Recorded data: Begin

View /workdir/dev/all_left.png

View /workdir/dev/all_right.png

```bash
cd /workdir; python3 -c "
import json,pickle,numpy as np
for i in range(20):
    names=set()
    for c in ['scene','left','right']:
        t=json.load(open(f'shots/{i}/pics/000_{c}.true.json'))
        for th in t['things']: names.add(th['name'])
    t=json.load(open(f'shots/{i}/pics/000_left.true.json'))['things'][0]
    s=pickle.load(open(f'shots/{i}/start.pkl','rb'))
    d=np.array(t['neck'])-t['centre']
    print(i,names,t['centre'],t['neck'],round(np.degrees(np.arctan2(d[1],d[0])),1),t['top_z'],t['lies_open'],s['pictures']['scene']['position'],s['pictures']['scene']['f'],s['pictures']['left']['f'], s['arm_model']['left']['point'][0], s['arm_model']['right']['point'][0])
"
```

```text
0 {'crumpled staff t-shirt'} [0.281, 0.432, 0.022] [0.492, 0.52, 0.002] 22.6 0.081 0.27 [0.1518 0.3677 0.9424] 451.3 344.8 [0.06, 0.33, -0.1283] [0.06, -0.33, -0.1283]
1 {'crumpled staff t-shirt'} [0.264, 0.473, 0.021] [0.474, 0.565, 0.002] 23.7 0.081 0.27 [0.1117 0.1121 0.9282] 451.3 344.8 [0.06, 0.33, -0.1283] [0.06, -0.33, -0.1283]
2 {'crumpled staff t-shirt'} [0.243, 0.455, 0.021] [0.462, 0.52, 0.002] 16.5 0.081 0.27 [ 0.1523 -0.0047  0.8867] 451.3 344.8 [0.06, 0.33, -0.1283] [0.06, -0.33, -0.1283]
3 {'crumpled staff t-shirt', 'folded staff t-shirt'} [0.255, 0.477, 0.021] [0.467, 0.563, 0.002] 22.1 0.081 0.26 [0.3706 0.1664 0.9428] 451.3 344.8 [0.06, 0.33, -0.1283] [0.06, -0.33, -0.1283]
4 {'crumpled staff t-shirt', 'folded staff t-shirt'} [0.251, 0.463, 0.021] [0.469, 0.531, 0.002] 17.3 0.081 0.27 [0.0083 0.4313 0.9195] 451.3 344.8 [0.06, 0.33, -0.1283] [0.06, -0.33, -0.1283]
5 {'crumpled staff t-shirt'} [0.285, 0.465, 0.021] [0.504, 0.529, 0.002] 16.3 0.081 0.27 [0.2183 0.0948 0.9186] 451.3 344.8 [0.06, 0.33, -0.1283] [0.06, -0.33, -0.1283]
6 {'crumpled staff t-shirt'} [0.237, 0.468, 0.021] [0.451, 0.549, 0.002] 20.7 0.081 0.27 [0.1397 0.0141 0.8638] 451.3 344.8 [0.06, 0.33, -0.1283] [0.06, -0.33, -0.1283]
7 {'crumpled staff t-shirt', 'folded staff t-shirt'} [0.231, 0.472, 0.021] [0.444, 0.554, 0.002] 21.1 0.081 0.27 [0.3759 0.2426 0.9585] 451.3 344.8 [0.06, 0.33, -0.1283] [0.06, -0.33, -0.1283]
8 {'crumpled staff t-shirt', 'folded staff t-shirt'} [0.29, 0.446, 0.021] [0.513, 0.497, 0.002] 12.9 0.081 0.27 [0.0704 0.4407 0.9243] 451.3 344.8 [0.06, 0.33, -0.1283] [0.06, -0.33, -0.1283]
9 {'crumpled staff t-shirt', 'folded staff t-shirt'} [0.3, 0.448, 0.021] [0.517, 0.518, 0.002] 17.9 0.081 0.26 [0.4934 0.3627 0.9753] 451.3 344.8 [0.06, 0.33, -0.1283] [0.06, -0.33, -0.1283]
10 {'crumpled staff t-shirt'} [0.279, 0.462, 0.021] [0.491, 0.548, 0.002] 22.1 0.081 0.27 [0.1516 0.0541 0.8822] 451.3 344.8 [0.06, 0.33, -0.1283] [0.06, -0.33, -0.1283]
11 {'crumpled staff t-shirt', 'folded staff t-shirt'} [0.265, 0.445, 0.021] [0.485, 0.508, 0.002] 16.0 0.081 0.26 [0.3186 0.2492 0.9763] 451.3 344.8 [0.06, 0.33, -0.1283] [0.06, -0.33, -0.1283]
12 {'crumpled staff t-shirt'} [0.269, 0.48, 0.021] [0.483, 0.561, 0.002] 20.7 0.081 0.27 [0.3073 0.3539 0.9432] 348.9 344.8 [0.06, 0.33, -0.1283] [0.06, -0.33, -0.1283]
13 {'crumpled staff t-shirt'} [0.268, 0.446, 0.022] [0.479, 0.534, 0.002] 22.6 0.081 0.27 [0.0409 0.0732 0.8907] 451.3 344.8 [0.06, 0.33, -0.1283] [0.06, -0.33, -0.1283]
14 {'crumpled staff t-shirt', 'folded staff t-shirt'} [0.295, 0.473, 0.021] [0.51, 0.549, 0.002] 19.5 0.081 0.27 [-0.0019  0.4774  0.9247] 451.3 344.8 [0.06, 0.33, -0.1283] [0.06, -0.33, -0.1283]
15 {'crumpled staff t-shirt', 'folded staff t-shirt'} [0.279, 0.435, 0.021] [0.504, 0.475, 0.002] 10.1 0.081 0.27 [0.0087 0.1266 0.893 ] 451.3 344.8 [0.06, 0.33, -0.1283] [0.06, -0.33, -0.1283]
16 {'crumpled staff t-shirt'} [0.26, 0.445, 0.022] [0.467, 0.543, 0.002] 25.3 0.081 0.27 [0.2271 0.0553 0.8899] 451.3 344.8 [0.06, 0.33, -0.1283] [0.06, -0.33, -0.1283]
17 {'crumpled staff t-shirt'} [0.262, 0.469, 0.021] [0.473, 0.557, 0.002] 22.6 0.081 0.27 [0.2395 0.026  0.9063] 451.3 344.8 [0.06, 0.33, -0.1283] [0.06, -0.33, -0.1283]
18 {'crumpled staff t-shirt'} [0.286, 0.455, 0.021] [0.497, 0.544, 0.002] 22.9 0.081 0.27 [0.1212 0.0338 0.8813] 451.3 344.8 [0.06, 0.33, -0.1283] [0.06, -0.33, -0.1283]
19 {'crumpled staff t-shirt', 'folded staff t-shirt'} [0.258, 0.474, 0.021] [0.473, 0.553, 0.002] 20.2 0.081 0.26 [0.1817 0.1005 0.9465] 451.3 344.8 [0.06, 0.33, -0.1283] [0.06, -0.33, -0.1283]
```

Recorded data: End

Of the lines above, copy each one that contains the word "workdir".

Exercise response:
View /workdir/dev/all_left.png
View /workdir/dev/all_right.png
cd /workdir; python3 -c "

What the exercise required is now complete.